¿POR QUÉ ES IMPORTANTE EDUCAR LAS EMOCIONES EN LOS NIÑOS?

TRABAJO EN FAMILIA
17/05/2015
¿Alguna vez te han explicado por qué es importante jugar con tu bebé?
24/05/2015
Inteligencia emocional

¿POR QUÉ ES IMPORTANTE EDUCAR LAS EMOCIONES EN LOS NIÑOS?

La Inteligencia Emocional es la capacidad para identificar, entender y gestionar las emociones correctamente, de un modo que facilite las relaciones con los demás, la consecución de metas y objetivos, el manejo del estrés o la superación de obstáculos.

Saber conectar emocionalmente de una manera adecuada con uno mismo y con los demás es un indicador de éxito tanto en el ámbito personal como en el social y el académico. El cociente intelectual determina lo que sabe una persona, pero la Inteligencia Emocional determina lo que hará con lo que sabe.

Estamos en una época en la que es imprescindible un buen manejo de las habilidades sociales y emocionales como estrategia para desarrollar una alta tolerancia a la frustración proporcionando una adecuada adaptación y flexibilidad en diversas situaciones personales o sociales.

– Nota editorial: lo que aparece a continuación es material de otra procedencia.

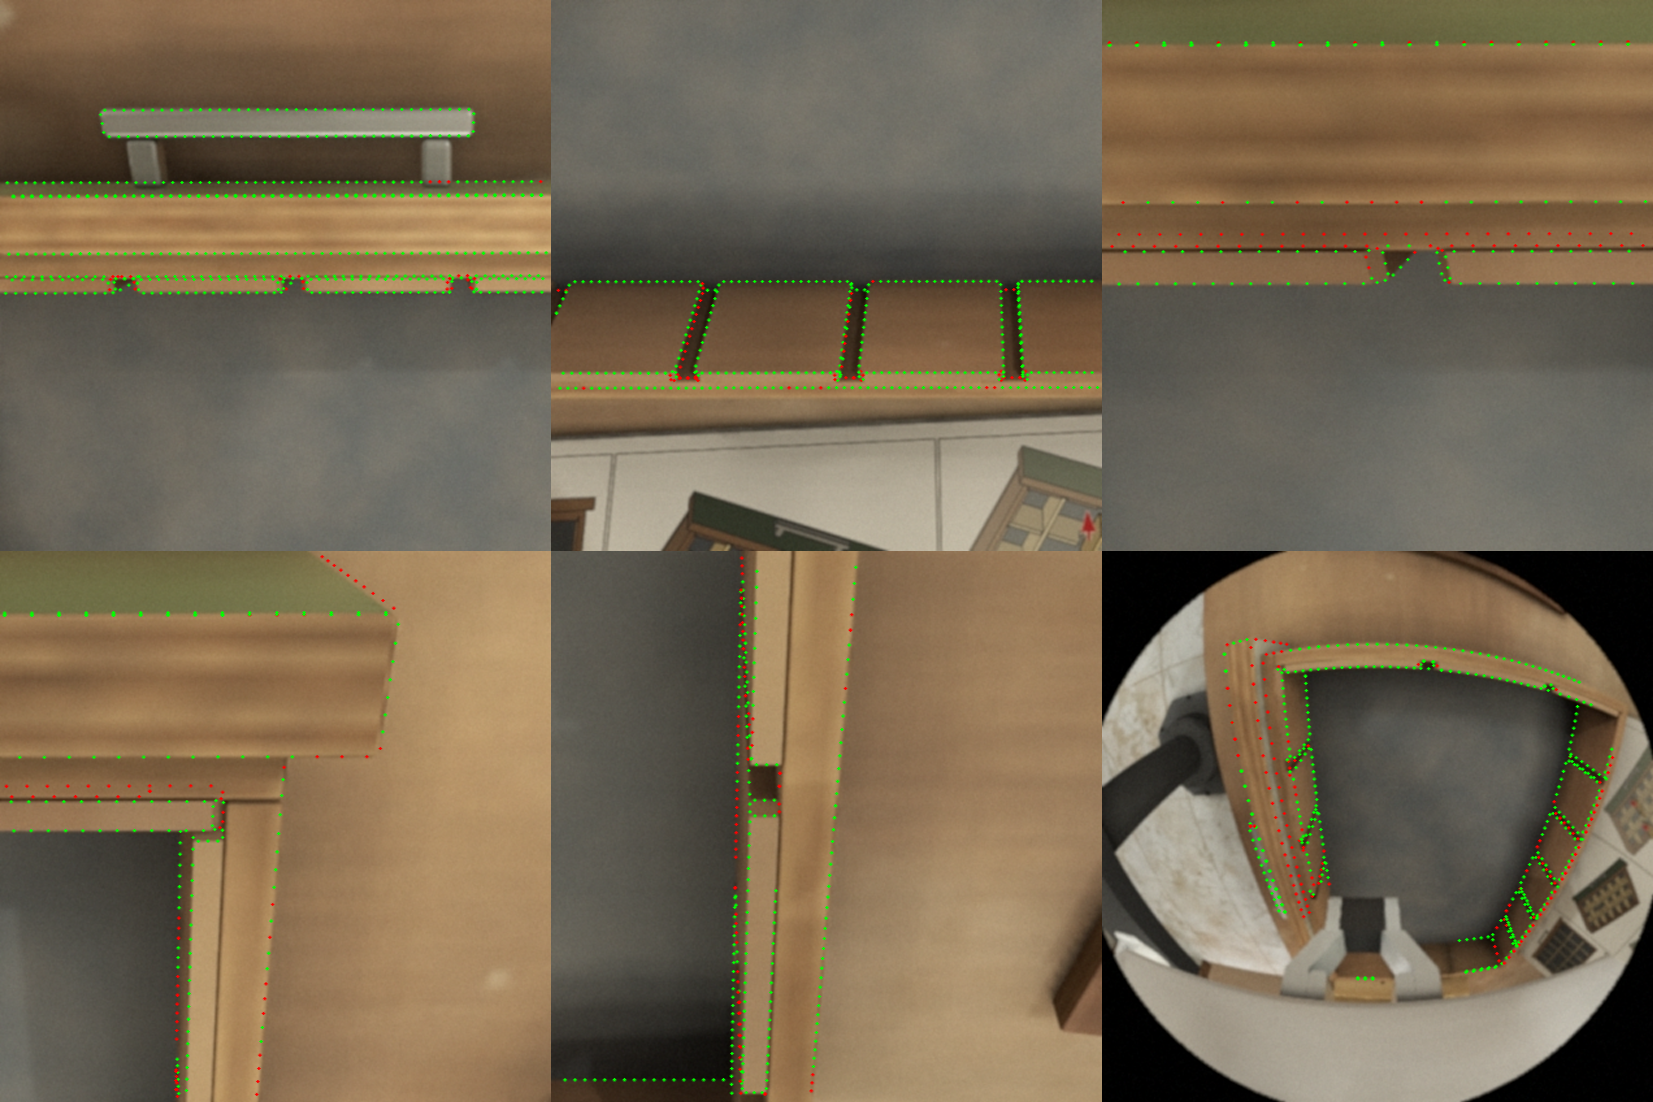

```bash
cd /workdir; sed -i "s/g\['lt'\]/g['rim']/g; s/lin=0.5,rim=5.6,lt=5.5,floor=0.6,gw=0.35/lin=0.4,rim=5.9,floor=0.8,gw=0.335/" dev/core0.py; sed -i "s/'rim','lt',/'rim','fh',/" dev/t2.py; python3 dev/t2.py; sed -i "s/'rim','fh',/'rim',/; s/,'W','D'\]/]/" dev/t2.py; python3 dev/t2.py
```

La Educación Emocional, enfatiza la capacidad de parar y ver antes de actuar con el fin de aprender a responder en vez de reaccionar a los acontecimientos.

¿Por qué es necesario el entrenamiento de las habilidades sociales y emocionales?

Dicho entrenamiento en la edad temprana permite desarrollar unas habilidades sociales y emocionales con el fin de construir los cimientos para un desarrollo óptimo de la personalidad.

¿Cómo repercute en el rendimiento escolar?

Diversos estudios han puesto de manifiesto la conexión entre el rendimiento escolar y Educación Emocional. Una adecuada gestión emocional determina una mayor apertura al aprendizaje (facilita la atención y el mantenimiento de la misma y el uso del pensamiento de modo racional, flexible, lógico y creativo) con la respectiva satisfacción personal, dichos estados emocionales repercuten en la elevación de las expectativas del propio alumno, por lo que todo ello influye decisivamente sobre el rendimiento académico final. Como ya diría Platón, “La disposición emocional del alumno determina su habilidad para aprender”.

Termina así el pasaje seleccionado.